Mastrangelo continued, “In 2026, our focus is on disciplined scale and margin improvement — driving manufacturing efficiency, improving unit economics quarter-over-quarter, and converting our backlog into high-quality revenue. With a strengthened balance sheet and improving cost profile, we believe we are positioned to transition from accelerated growth to sustainable value creation.”
2026 Outlook
- For the full year 2026, Eos expects to achieve revenue between $300 million and $400 million.
Recent Business Highlights
Record Operational Performance
Eos exited 2025 with 2 GWh of annualized production capacity achieved through continued automation, subassembly integration, and manufacturing process optimization. Although the capacity milestone was reached 5 weeks later than initially planned, the Company accelerated operational execution throughout the second half of the year, achieving production records across all operations. While full year’s revenue was below expectations, execution accelerated significantly with record fourth quarter revenue and year-over-year shipments increasing 659%.
Indensity™ Launch
The Company continued to advance its technology and market positioning with the launch of Eos Indensity™, a next-generation stackable energy storage architecture engineered to deliver up to 1 GWh of storage per acre, or roughly four times the density of many incumbent battery technologies. Indensity applies Spatial Intelligence configurations to provide both horizontal and vertical site layouts, enhancing site flexibility, safety, and adaptability to meeting diverse load profiles. On an installed $/kWh basis, Indensity is designed to be cost competitive with incumbent storage technologies while delivering long-duration performance and non-flammable chemistry advantages.
Commercial Growth
In 2025, Eos continued to build momentum, laying the groundwork and establishing strategic commercial relationships with leading entities across the energy, infrastructure, and hyperscale sectors. The Company ended the year with a backlog of $701.5 million, booking over $240 million in new orders in the fourth quarter across 8 customers and 9 projects representing nearly 1.1 GWh of contracted volume. Demand was broad based across commercial and industrial, distributed generation portfolios, and large front of the meter utility scale projects. The 9% increase from the end of the third quarter includes shipments, new order bookings, and backlog adjustments.

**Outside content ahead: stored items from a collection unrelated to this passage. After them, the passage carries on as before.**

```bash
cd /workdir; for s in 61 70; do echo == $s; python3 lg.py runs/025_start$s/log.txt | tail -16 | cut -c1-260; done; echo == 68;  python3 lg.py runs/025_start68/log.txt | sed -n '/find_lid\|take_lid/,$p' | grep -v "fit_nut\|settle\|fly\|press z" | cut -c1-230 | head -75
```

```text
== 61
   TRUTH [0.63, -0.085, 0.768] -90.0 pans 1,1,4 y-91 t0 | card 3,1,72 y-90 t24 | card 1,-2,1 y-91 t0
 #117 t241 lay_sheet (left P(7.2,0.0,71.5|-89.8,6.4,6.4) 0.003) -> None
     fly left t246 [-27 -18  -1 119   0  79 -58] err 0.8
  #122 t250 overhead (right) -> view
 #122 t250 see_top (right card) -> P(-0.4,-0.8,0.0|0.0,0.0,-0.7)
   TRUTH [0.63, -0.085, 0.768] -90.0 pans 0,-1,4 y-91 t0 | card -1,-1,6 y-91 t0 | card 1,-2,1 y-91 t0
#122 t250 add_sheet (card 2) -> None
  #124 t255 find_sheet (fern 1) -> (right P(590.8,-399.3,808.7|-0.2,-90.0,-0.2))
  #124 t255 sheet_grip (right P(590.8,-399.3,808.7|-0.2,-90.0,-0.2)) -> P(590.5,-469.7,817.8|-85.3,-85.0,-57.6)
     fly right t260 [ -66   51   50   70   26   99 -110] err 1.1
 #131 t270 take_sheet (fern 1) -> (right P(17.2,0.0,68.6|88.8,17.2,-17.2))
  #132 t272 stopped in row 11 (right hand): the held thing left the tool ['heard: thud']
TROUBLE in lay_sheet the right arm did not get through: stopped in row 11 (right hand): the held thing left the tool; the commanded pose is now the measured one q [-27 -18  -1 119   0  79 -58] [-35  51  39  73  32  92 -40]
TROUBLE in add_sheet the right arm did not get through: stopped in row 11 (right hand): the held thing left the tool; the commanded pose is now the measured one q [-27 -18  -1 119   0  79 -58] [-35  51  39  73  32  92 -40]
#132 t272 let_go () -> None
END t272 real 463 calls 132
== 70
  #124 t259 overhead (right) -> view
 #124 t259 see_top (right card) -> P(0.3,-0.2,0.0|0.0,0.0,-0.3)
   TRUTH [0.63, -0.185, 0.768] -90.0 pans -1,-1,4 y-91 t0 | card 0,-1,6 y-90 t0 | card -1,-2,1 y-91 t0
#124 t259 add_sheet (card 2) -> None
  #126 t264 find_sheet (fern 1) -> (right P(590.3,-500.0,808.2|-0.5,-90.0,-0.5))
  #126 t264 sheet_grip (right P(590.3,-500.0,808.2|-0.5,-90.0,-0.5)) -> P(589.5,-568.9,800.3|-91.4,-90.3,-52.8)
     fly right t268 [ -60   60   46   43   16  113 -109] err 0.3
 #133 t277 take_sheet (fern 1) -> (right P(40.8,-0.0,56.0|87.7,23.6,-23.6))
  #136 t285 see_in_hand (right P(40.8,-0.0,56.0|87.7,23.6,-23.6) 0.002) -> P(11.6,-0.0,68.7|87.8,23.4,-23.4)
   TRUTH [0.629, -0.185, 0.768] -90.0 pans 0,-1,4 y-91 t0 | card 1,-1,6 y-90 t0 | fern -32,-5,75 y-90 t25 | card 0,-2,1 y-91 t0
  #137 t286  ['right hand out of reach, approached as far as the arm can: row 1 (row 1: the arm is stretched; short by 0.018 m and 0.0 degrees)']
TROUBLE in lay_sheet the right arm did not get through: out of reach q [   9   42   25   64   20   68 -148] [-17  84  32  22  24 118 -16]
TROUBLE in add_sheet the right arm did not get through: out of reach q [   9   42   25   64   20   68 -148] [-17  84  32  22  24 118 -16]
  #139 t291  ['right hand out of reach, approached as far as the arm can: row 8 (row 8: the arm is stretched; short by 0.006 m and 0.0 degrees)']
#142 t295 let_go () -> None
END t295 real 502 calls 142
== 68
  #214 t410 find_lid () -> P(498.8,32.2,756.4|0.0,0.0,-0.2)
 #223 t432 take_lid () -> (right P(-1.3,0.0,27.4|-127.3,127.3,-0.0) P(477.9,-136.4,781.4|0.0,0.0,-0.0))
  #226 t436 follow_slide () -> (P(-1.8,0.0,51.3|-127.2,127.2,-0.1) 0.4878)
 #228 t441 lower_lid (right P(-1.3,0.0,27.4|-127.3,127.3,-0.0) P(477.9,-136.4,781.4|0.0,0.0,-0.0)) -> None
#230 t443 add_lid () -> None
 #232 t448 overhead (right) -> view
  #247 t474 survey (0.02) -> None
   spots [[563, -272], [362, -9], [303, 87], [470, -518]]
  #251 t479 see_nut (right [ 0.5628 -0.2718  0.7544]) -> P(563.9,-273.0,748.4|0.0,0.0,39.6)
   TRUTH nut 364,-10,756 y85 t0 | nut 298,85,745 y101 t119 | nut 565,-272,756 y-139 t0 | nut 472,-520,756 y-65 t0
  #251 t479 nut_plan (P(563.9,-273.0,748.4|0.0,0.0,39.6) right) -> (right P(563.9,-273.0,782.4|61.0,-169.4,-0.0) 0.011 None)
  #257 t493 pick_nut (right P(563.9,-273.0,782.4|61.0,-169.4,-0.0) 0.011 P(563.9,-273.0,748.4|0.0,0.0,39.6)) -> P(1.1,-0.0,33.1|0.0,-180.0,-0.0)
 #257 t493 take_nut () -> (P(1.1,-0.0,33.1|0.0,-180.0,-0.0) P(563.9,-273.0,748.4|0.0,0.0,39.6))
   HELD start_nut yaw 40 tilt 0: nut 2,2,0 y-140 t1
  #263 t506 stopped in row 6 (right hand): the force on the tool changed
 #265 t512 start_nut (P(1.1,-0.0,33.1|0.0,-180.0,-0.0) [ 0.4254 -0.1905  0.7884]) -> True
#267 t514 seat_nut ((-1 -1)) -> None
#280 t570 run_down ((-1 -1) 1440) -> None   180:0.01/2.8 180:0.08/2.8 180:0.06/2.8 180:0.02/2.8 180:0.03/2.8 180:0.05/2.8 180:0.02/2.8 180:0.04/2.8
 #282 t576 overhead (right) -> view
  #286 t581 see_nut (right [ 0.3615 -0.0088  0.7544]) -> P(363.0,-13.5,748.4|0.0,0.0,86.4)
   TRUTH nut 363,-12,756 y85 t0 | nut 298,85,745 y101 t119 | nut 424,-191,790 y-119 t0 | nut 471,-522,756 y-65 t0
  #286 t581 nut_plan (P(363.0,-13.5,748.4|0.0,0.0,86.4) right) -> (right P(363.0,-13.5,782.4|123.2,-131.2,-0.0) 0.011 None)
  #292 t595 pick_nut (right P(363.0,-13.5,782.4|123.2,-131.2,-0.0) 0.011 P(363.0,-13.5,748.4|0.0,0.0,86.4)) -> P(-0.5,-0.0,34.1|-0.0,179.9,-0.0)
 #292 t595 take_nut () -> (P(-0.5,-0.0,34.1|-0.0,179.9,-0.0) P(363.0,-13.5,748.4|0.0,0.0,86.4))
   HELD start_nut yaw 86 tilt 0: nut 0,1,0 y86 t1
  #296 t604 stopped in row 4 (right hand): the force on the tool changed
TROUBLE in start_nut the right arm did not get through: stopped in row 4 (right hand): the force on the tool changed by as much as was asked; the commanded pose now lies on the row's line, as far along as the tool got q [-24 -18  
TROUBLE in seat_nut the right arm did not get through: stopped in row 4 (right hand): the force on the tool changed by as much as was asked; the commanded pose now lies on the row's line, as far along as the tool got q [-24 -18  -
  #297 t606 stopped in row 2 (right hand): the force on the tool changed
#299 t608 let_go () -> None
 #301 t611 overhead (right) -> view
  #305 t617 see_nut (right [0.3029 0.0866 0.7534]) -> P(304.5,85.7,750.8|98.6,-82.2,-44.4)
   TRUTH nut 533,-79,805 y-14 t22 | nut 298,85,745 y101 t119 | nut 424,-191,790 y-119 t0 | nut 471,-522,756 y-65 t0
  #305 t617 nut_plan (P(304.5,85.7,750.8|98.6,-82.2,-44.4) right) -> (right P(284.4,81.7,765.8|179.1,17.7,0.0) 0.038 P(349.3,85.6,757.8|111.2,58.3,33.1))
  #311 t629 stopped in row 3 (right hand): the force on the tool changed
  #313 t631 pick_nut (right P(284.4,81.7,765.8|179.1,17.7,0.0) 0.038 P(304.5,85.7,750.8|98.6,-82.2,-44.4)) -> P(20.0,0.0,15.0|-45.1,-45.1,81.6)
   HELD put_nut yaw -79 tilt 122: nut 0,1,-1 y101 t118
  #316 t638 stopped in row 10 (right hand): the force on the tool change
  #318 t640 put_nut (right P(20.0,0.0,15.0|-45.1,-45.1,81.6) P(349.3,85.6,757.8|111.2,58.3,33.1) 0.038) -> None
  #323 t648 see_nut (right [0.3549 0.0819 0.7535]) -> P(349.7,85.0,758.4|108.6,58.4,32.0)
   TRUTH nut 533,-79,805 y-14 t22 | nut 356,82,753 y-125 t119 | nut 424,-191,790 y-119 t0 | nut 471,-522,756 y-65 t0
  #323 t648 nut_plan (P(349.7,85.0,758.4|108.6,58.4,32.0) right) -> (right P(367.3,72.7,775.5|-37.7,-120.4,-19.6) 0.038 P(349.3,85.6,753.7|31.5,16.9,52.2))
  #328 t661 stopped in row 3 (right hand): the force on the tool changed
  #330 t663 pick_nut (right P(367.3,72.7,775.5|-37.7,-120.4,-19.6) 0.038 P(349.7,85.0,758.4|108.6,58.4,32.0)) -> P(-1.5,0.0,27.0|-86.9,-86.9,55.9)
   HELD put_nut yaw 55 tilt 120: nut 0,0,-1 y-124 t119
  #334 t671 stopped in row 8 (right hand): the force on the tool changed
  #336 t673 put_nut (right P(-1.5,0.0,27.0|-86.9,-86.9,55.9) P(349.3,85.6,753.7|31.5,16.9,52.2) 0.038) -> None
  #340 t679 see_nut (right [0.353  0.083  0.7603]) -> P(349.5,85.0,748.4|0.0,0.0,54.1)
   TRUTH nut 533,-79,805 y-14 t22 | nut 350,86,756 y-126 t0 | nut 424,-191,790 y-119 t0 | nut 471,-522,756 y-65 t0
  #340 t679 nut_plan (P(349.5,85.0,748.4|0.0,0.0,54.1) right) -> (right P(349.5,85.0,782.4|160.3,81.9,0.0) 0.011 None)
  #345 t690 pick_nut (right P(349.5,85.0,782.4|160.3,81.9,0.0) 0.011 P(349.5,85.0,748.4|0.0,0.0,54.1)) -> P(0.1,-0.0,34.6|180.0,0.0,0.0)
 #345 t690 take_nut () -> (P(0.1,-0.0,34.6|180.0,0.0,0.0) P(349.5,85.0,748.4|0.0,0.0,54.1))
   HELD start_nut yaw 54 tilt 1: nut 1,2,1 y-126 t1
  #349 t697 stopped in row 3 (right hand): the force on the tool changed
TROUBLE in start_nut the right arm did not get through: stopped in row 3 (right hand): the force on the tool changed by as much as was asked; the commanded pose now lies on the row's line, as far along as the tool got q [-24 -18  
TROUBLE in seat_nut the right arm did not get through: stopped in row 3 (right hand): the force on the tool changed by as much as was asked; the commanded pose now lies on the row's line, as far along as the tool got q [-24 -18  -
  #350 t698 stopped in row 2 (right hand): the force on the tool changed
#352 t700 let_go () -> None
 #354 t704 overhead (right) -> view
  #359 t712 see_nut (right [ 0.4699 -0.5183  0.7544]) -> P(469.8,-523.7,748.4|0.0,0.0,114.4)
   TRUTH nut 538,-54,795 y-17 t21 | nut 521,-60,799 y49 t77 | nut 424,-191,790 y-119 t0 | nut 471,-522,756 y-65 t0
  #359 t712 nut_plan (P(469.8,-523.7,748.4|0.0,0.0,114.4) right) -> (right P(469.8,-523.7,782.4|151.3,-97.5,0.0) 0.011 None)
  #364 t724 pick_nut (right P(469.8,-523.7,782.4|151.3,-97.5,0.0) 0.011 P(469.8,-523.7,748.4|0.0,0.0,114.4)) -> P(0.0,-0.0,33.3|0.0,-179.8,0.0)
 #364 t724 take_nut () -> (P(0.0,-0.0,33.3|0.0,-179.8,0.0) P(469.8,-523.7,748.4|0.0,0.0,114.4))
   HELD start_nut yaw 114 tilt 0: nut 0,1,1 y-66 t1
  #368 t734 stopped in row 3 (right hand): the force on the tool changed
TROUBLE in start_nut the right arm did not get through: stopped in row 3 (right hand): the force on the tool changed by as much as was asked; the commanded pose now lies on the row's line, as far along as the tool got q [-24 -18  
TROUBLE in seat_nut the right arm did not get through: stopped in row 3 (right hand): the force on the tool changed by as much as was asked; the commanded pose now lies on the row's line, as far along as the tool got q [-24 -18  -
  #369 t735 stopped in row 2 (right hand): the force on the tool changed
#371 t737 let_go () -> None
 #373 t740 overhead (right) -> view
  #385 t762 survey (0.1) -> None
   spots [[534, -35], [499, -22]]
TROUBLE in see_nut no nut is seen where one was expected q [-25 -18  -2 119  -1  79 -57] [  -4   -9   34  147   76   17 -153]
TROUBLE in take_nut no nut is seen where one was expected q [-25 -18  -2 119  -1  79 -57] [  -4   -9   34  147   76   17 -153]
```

Strengthened Balance Sheet
In the fourth quarter, the Company significantly strengthened its liquidity and capital structure through the completion of a convertible senior notes offering and a concurrent registered direct common stock offering, generating approximately $580.5 million and $458.2 million in proceeds.
Key outcomes:
- Retired $200 million of the 2030 convertible notes
- Reduced annual interest expense by approximately $3 million
- Added approximately $474 million of new net cash
- Extended all corporate debt maturities to 2030 and beyond
Given the Company’s current cash position and ongoing margin improvements, management has concluded that substantial doubt regarding the Company’s ability to continue as a going concern no longer exists.
Earnings Conference Call and Webcast
Eos will host a conference call to discuss its fourth quarter and full year 2025 results on February 26, 2026, at 8:30 a.m. ET. The live webcast of the earnings call will be available on the “Investor Relations” page of the Company’s website at Eos Investors or may be accessed using this link (Eos Energy Fourth Quarter & Full Year 2025 Earnings Conference Call). To avoid delays, we encourage participants to join the conference call fifteen minutes ahead of the scheduled start time.
The conference call replay will be available via webcast through Eos’ investor relations website for twelve months following the live presentation. The webcast replay will be available from approximately 11:30 a.m. ET on February 26, 2026, and can be accessed by visiting Eos Investors.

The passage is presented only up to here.